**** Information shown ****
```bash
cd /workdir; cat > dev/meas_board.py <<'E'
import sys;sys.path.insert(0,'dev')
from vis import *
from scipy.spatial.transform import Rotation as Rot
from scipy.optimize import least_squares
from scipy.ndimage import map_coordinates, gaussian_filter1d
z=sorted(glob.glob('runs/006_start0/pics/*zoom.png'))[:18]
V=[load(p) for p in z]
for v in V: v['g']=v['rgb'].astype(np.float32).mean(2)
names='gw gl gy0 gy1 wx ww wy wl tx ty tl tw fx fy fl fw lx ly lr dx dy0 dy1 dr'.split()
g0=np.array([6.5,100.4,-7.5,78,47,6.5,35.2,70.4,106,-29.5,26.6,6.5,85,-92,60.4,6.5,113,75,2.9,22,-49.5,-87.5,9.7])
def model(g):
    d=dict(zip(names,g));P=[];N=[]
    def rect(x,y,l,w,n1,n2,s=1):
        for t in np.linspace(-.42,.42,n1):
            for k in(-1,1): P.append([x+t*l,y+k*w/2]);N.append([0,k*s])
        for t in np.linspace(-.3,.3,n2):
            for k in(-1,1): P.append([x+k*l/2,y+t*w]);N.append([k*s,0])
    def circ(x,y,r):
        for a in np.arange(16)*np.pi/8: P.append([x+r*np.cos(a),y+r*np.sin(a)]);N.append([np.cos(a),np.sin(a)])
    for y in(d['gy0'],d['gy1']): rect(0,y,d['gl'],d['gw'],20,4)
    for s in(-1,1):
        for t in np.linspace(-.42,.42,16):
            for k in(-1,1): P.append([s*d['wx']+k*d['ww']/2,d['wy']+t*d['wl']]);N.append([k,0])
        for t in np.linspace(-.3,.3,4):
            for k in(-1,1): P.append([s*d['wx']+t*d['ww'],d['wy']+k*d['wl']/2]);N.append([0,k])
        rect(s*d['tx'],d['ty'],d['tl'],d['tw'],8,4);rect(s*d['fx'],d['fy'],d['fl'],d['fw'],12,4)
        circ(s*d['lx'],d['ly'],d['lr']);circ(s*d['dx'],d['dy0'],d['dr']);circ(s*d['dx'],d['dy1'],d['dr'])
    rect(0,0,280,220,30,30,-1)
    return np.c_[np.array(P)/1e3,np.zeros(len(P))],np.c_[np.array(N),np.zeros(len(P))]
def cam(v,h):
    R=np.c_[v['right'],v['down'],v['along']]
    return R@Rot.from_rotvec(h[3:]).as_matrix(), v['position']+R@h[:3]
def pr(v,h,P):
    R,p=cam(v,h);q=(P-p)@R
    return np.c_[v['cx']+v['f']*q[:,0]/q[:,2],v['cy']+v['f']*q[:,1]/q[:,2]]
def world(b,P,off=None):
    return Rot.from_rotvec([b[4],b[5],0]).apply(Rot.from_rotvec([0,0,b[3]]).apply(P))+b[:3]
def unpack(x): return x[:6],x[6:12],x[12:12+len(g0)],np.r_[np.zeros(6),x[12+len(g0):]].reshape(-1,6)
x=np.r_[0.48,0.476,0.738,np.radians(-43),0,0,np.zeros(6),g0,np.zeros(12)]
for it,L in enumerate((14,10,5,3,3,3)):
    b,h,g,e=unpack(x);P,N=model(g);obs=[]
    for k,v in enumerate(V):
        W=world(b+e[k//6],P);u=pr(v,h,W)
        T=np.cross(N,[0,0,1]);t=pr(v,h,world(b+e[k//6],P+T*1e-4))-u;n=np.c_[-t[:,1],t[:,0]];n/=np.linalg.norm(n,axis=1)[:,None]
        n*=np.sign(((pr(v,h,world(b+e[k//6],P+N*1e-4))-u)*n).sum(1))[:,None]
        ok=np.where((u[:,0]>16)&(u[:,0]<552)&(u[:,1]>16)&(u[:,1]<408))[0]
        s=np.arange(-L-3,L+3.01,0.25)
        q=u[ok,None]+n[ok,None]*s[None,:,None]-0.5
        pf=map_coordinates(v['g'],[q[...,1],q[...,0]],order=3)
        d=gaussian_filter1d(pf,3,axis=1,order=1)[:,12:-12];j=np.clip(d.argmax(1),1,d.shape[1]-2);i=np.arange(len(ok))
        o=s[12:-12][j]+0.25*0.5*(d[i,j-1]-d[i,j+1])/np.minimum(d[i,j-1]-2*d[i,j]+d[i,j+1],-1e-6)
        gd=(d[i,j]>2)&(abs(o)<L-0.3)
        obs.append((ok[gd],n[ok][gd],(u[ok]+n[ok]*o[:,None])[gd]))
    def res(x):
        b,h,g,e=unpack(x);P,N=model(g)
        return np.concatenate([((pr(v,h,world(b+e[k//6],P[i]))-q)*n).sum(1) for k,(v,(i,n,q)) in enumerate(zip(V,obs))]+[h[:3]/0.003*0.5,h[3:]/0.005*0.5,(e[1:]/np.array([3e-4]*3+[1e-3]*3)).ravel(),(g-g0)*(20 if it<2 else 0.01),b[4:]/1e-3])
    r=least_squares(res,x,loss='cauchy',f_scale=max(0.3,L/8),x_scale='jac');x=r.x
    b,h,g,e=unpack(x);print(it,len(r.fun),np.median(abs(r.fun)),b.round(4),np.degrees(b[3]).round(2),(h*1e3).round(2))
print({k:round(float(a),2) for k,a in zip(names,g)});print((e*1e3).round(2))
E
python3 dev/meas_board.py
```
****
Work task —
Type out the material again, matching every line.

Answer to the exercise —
```bash
cd /workdir; cat > dev/meas_board.py <<'E'
import sys;sys.path.insert(0,'dev')
from vis import *
from scipy.spatial.transform import Rotation as Rot
from scipy.optimize import least_squares
from scipy.ndimage import map_coordinates, gaussian_filter1d
z=sorted(glob.glob('runs/006_start0/pics/*zoom.png'))[:18]
V=[load(p) for p in z]
for v in V: v['g']=v['rgb'].astype(np.float32).mean(2)
names='gw gl gy0 gy1 wx ww wy wl tx ty tl tw fx fy fl fw lx ly lr dx dy0 dy1 dr'.split()
g0=np.array([6.5,100.4,-7.5,78,47,6.5,35.2,70.4,106,-29.5,26.6,6.5,85,-92,60.4,6.5,113,75,2.9,22,-49.5,-87.5,9.7])
def model(g):
    d=dict(zip(names,g));P=[];N=[]
    def rect(x,y,l,w,n1,n2,s=1):
        for t in np.linspace(-.42,.42,n1):
            for k in(-1,1): P.append([x+t*l,y+k*w/2]);N.append([0,k*s])
        for t in np.linspace(-.3,.3,n2):
            for k in(-1,1): P.append([x+k*l/2,y+t*w]);N.append([k*s,0])
    def circ(x,y,r):
        for a in np.arange(16)*np.pi/8: P.append([x+r*np.cos(a),y+r*np.sin(a)]);N.append([np.cos(a),np.sin(a)])
    for y in(d['gy0'],d['gy1']): rect(0,y,d['gl'],d['gw'],20,4)
    for s in(-1,1):
        for t in np.linspace(-.42,.42,16):
            for k in(-1,1): P.append([s*d['wx']+k*d['ww']/2,d['wy']+t*d['wl']]);N.append([k,0])
        for t in np.linspace(-.3,.3,4):
            for k in(-1,1): P.append([s*d['wx']+t*d['ww'],d['wy']+k*d['wl']/2]);N.append([0,k])
        rect(s*d['tx'],d['ty'],d['tl'],d['tw'],8,4);rect(s*d['fx'],d['fy'],d['fl'],d['fw'],12,4)
        circ(s*d['lx'],d['ly'],d['lr']);circ(s*d['dx'],d['dy0'],d['dr']);circ(s*d['dx'],d['dy1'],d['dr'])
    rect(0,0,280,220,30,30,-1)
    return np.c_[np.array(P)/1e3,np.zeros(len(P))],np.c_[np.array(N),np.zeros(len(P))]
def cam(v,h):
    R=np.c_[v['right'],v['down'],v['along']]
    return R@Rot.from_rotvec(h[3:]).as_matrix(), v['position']+R@h[:3]
def pr(v,h,P):
    R,p=cam(v,h);q=(P-p)@R
    return np.c_[v['cx']+v['f']*q[:,0]/q[:,2],v['cy']+v['f']*q[:,1]/q[:,2]]
def world(b,P,off=None):
    return Rot.from_rotvec([b[4],b[5],0]).apply(Rot.from_rotvec([0,0,b[3]]).apply(P))+b[:3]
def unpack(x): return x[:6],x[6:12],x[12:12+len(g0)],np.r_[np.zeros(6),x[12+len(g0):]].reshape(-1,6)
x=np.r_[0.48,0.476,0.738,np.radians(-43),0,0,np.zeros(6),g0,np.zeros(12)]
for it,L in enumerate((14,10,5,3,3,3)):
    b,h,g,e=unpack(x);P,N=model(g);obs=[]
    for k,v in enumerate(V):
        W=world(b+e[k//6],P);u=pr(v,h,W)
        T=np.cross(N,[0,0,1]);t=pr(v,h,world(b+e[k//6],P+T*1e-4))-u;n=np.c_[-t[:,1],t[:,0]];n/=np.linalg.norm(n,axis=1)[:,None]
        n*=np.sign(((pr(v,h,world(b+e[k//6],P+N*1e-4))-u)*n).sum(1))[:,None]
        ok=np.where((u[:,0]>16)&(u[:,0]<552)&(u[:,1]>16)&(u[:,1]<408))[0]
        s=np.arange(-L-3,L+3.01,0.25)
        q=u[ok,None]+n[ok,None]*s[None,:,None]-0.5
        pf=map_coordinates(v['g'],[q[...,1],q[...,0]],order=3)
        d=gaussian_filter1d(pf,3,axis=1,order=1)[:,12:-12];j=np.clip(d.argmax(1),1,d.shape[1]-2);i=np.arange(len(ok))
        o=s[12:-12][j]+0.25*0.5*(d[i,j-1]-d[i,j+1])/np.minimum(d[i,j-1]-2*d[i,j]+d[i,j+1],-1e-6)
        gd=(d[i,j]>2)&(abs(o)<L-0.3)
        obs.append((ok[gd],n[ok][gd],(u[ok]+n[ok]*o[:,None])[gd]))
    def res(x):
        b,h,g,e=unpack(x);P,N=model(g)
        return np.concatenate([((pr(v,h,world(b+e[k//6],P[i]))-q)*n).sum(1) for k,(v,(i,n,q)) in enumerate(zip(V,obs))]+[h[:3]/0.003*0.5,h[3:]/0.005*0.5,(e[1:]/np.array([3e-4]*3+[1e-3]*3)).ravel(),(g-g0)*(20 if it<2 else 0.01),b[4:]/1e-3])
    r=least_squares(res,x,loss='cauchy',f_scale=max(0.3,L/8),x_scale='jac');x=r.x
    b,h,g,e=unpack(x);print(it,len(r.fun),np.median(abs(r.fun)),b.round(4),np.degrees(b[3]).round(2),(h*1e3).round(2))
print({k:round(float(a),2) for k,a in zip(names,g)});print((e*1e3).round(2))
E
python3 dev/meas_board.py
```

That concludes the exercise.